はじめましてKyuenaです。今月から私の住むカナダの都市トロントについてのあれこれをお伝えします。よろしくおつき合いくださいね。

トロントはカナダ最大の都市といえど、広い広いカナダの中ではほんの一角。なにしろ1000万km2近い世界第2位の国土を持つカナダの中でこの街のダウンタウンはせいぜい630km2ちょっとなのだから。その片隅で暮らしはじめたニューカマーの私が見て感じた、ミクロ目線のトロントをつづっていくつもりです。

というのも、トロントと聞くと皆さん何を思い浮かべますか?
アジア系が多く住むエスニックシティ?
北米有数の金融街?

在住4ヶ月が過ぎたものの、暮らしてみて感じるのはなんともとりとめのない街というか、正直トロントらしさって何ぞや…という疑問。エッセイを通してトロントの小さなかけらが集まって、ここでの暮らしの輪郭ができるかもしれない。そういうコラージュのような作業にしたいと思っています。

さてなにがとりとめないのかというと、生活の中で「これがスタンダード」「これぞ元祖」というようなコアな基準があいまいなのではないか? ということ。

たとえば今まで生活拠点が東京とヨーロッパだったせいか、トロントの道路の広さやスーパーマーケットの品数の多さには圧倒されるものがあるけれど、いやいやアメリカ本土はもっとすごいのではないかと想像してしまうし、歴史的建築物といってもほとんどが20世紀かせいぜい19世紀のもの。そしてダウンタウンに点在する数々のエスニックタウンは世界中からやって来た移民たちが、中国なりインドなりイタリアなりギリシャなり、自分達の伝統を守って暮らしています。

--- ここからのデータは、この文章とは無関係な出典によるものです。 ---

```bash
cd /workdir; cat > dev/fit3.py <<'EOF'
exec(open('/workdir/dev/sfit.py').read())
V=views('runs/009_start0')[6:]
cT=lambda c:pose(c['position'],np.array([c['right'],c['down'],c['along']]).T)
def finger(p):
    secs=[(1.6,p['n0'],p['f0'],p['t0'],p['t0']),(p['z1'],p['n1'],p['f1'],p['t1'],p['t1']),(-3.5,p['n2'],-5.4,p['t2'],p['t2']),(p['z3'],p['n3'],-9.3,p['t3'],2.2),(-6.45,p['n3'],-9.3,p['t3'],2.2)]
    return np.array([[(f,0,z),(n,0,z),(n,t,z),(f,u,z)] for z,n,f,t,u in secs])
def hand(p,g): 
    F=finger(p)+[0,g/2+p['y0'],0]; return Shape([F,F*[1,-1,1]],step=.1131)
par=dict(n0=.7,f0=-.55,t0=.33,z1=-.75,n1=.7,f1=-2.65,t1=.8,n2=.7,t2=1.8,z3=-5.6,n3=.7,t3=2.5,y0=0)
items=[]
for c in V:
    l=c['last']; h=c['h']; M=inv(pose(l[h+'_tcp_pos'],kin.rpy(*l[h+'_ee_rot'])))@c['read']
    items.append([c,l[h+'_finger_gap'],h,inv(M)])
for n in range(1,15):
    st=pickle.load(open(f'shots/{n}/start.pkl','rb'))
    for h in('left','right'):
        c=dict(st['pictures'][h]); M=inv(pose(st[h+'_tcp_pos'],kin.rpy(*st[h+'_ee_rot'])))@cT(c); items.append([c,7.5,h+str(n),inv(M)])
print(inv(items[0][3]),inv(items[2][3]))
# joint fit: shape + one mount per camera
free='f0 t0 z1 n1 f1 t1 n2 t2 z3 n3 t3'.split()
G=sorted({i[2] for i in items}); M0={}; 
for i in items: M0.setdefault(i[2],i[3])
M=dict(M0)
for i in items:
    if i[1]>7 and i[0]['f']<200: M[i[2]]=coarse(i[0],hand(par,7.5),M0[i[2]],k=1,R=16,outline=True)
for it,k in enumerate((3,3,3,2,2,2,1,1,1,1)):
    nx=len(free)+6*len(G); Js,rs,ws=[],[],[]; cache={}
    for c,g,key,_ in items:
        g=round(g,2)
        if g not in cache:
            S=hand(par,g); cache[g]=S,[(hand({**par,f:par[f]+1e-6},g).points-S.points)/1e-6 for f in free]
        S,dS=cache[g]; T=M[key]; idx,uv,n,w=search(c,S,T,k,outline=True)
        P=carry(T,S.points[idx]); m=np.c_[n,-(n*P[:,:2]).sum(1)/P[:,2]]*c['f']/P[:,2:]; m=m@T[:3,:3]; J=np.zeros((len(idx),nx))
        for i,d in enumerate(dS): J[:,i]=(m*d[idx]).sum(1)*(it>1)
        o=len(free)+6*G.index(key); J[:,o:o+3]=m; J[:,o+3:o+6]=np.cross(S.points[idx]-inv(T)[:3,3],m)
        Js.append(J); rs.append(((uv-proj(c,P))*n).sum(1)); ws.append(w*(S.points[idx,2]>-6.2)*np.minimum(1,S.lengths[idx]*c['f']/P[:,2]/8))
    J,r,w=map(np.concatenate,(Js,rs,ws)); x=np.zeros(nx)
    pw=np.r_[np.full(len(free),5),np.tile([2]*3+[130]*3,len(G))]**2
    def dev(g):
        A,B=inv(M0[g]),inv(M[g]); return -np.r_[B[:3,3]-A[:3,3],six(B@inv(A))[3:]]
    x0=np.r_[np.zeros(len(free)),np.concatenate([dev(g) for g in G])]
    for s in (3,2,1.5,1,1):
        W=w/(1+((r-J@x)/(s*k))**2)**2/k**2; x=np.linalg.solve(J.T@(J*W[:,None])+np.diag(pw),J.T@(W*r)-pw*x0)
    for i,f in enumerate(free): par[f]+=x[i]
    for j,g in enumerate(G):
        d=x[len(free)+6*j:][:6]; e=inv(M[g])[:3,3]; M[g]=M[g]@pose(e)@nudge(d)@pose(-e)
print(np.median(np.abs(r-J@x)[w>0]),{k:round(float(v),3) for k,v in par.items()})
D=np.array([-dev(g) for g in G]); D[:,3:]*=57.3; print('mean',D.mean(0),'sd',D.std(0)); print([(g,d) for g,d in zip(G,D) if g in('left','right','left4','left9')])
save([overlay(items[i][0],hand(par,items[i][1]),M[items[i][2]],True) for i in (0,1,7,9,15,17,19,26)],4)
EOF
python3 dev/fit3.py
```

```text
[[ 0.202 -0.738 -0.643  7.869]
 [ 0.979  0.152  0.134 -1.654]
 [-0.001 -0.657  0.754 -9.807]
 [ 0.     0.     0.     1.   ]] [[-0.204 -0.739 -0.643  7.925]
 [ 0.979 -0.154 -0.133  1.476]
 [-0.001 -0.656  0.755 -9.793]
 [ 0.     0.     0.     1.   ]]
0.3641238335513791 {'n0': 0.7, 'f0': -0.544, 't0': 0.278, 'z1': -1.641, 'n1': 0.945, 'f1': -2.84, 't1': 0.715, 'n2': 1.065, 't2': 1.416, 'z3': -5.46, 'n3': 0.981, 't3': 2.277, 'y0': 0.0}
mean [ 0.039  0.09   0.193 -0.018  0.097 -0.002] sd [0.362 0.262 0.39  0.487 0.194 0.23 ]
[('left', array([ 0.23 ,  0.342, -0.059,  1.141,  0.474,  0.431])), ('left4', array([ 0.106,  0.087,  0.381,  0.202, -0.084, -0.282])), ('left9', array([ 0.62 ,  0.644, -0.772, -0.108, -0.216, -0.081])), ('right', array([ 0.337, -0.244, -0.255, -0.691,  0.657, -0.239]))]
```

俗に「人種のモザイク」と呼ばれるカナダの多文化共生主義というのは、それぞれの文化を邪魔し合わずにそれぞれが暮らしていける社会のことなんだなー、となにかにつけて実感します。
そう、移民の受け入れに積極的な若い街ゆえ、今この瞬間にも世界中からやって来たニューカマー達が続々とトロント市民になっている状況の中で
「これがトロントだ」
という決まりごとってないのではないかと思うのです。つまりはその雑多でフレッシュな流動性こそが現在のトロントそのものなのでしょうね。

そんなトロントの住人”トロントニアン”達はよく
「トロントにはふたつの季節がある。ひとつは冬、そしてもうひとつは建設シーズンだ」
と自虐的に言います。
冬のトロントの厳しい寒さは有名ですが、ダウンタウンの至る所に出没する建設現場ももはやこの街の風物詩。建築現場に居合わせなくても、ちょっと外を歩けば砂ぼこりを巻きあげて通り過ぎるダンプカーには遭遇するはず。

こんなにあちこちで一体なにが建てられているのか?
それはもっぱら「コンド」と呼ばれるデラックスなコンドミニアム。

大きく分けてトロントの住居は一軒家(テラスハウスなどを含む)・アパートメント・コンドミニアムに分類されますが、どうも「コンドに住んでいる」=少々きらびやかな響きがあるようで。
というのもコンドにプールやジム付きは当たり前、専用のシャトルバスで公共交通機関不要のドアツードア生活だったり、バーベキューテラスやビリヤード場があったり、ヨットを所有していたりと、各コンドが競い合うようにちょいリッチな特色を打ち出しているから。今のところ一番驚いたのは、ボーリング場内蔵コンド。いくつもレーンが並んだ本格的なタイプで、笑っちゃうほど広かった…。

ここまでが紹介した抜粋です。